Top 20 Metro Areas Get 28% of Road Stimulus, 61% of Transit Stimulus
Cities are getting a disproportionately small share of the road money given out by the White House’s stimulus plan, but the nation’s top 20 metro areas are doing better when it comes to transit — taking in 61 percent of the transit stimulus cash allocated so far, according to an analysis by Streetsblog Capitol Hill.
That share for the top 20 cities (viewable in graphic form here) can be compared to the 28 percent of road money received by the same metro areas, according to a New York Times analysis published today.
But it’s important to note that the Federal Transit Administration (FTA) got $8.4 billion in the
stimulus law, a much smaller share than the $26.6 billion that went to
roads. Does 61 percent of a much smaller pie balance out 28 percent of a larger pie?
The same 20 metro areas generate 46 percent of the nation’s GDP, the Times found.
Asked to respond to the Times’ piece, which echoes a report issued last month by the U.S. Conference of Mayors, a spokeswoman for the U.S. DOT pointed to its focus on road projects to the exclusion of transit:
A tunnel vision focus on where
highway dollars are going does not give a complete picture of the impact the
Recovery Act is having on cities around the country.
Billions of dollars in
transit money are already out the door and more is on the way to help our urban
centers with their vital transportation systems that carry millions of people
The U.S. DOT’s contention is correct, in a sense; large cities did receive the lion’s share of the stimulus’ transit cash. Still, only 10 percent of cities’ transit stimulus money could be used to close deficits in their operating budgets, which amounted to small potatoes for many large urban systems.

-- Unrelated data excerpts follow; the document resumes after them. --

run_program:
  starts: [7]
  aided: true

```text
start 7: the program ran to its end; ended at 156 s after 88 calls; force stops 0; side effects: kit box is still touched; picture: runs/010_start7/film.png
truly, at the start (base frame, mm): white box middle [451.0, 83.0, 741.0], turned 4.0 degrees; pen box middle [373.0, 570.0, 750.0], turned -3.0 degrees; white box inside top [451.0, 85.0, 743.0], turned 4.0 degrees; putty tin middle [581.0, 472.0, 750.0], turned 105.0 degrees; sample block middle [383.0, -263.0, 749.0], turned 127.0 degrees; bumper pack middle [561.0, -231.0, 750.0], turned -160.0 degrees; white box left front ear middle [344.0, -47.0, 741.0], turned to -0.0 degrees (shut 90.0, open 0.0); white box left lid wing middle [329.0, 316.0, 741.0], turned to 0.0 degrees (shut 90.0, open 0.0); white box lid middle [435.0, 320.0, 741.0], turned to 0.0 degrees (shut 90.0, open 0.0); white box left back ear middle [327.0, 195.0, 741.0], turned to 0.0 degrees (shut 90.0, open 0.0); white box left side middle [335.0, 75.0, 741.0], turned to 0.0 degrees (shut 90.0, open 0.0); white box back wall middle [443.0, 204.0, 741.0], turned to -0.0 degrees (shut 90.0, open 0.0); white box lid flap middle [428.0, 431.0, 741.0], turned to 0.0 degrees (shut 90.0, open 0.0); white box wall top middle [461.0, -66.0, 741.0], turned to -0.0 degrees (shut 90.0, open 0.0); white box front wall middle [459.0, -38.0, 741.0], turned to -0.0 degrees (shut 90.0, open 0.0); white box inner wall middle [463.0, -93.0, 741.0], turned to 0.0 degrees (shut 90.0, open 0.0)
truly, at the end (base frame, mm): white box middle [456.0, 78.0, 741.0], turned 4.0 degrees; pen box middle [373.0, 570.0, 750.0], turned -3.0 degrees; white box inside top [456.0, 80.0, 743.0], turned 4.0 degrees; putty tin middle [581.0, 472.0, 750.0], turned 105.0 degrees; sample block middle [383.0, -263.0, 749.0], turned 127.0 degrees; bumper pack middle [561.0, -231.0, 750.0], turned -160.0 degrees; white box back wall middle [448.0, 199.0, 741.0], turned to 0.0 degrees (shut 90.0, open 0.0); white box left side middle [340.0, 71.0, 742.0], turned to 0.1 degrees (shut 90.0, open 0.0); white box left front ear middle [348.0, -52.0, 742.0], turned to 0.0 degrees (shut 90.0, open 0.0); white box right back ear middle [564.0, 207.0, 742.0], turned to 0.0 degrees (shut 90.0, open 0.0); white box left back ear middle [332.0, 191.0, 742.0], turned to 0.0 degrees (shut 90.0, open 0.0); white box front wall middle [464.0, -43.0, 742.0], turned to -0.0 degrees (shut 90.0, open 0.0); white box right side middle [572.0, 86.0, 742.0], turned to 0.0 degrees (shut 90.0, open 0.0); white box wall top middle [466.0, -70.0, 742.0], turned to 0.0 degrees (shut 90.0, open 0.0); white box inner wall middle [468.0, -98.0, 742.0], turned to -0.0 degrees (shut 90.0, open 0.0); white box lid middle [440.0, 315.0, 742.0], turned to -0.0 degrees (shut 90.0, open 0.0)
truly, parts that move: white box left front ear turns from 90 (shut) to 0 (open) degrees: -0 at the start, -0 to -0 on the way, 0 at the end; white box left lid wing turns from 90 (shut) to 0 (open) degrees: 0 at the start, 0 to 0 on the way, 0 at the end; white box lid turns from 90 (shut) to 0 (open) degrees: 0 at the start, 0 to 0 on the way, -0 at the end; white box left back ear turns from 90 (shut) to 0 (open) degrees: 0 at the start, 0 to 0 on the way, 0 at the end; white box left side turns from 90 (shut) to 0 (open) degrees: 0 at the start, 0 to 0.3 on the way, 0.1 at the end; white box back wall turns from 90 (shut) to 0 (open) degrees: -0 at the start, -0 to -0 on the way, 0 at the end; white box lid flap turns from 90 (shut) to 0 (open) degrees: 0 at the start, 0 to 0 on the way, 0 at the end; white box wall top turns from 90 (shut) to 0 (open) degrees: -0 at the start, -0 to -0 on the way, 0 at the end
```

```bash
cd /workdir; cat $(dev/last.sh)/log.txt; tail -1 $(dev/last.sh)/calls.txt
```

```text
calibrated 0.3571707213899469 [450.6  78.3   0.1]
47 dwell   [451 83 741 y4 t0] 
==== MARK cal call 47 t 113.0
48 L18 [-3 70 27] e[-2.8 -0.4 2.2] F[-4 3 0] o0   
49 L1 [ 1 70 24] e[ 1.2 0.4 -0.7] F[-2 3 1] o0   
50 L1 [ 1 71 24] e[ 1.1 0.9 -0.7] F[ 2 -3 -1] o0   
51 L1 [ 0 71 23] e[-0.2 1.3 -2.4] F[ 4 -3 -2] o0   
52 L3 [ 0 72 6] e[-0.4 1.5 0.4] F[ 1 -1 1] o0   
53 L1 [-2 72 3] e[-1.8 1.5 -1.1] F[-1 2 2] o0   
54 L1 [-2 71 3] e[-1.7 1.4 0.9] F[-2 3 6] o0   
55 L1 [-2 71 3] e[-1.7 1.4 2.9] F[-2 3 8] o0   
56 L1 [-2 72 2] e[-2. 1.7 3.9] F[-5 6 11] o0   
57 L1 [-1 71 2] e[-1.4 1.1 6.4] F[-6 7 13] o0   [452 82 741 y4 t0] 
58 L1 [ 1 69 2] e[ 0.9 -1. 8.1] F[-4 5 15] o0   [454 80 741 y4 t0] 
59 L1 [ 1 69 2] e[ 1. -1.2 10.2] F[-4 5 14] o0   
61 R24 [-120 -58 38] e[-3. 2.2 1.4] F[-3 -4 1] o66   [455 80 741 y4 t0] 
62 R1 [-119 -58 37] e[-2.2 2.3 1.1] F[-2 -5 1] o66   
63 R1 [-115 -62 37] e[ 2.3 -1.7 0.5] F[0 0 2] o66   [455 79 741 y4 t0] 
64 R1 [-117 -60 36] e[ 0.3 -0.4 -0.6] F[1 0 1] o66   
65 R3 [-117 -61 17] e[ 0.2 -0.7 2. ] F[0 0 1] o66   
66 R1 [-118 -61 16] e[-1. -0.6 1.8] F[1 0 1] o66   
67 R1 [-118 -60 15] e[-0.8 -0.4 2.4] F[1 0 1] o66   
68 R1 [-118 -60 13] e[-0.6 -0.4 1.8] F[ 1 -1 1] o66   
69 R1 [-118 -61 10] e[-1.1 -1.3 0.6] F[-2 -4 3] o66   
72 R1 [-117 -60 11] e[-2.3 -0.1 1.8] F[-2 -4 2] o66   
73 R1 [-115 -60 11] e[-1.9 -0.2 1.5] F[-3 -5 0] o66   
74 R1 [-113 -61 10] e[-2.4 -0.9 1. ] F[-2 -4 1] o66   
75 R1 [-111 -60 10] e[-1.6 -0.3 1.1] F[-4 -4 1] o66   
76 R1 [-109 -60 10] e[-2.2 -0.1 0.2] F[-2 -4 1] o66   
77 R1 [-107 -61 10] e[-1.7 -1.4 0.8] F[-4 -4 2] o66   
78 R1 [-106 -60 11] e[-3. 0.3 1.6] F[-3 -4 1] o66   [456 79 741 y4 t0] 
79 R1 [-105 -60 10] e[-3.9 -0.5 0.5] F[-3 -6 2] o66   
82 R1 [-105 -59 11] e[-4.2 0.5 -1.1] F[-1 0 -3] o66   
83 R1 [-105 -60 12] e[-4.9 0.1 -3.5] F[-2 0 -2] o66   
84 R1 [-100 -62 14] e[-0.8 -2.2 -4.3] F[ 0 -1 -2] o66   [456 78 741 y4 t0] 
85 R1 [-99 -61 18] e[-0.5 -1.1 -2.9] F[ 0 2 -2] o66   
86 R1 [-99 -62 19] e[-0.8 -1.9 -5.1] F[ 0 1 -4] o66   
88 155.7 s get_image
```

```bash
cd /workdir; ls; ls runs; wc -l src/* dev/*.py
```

And what’s most stunning about the transit data may well be the metro areas that have gotten no targeted money yet from the FTA: Baltimore, St. Louis, Phoenix, Miami, and New York City.
The Times road-money data remains dismaying news for advocates who had pushed for cities to get a
direct share of the transportation stimulus, only to see states and
local metropolitan planning organizations (MPOs) — which tend to have a weakness for sprawl-inducing highway capacity projects — control the process.
What’s more, as my colleague Ryan noted,
the shortchanging of cities is a powerful argument for focusing more federal attention on cities’
transportation needs. The recently unveiled $450 billion bill from the
House transport committee does its part for urban planning, but its lack of performance targets to guide cities’ choice of projects remains a major question mark in that legislation.
(A couple of notes about Streetsblog Capitol Hill’s analysis: The source material was the FTA’s publicly available tally of stimulus grants. Also, a liberal interpretation of city boundaries was used, with suburban areas in a 50-mile radius counted as part of metro areas.)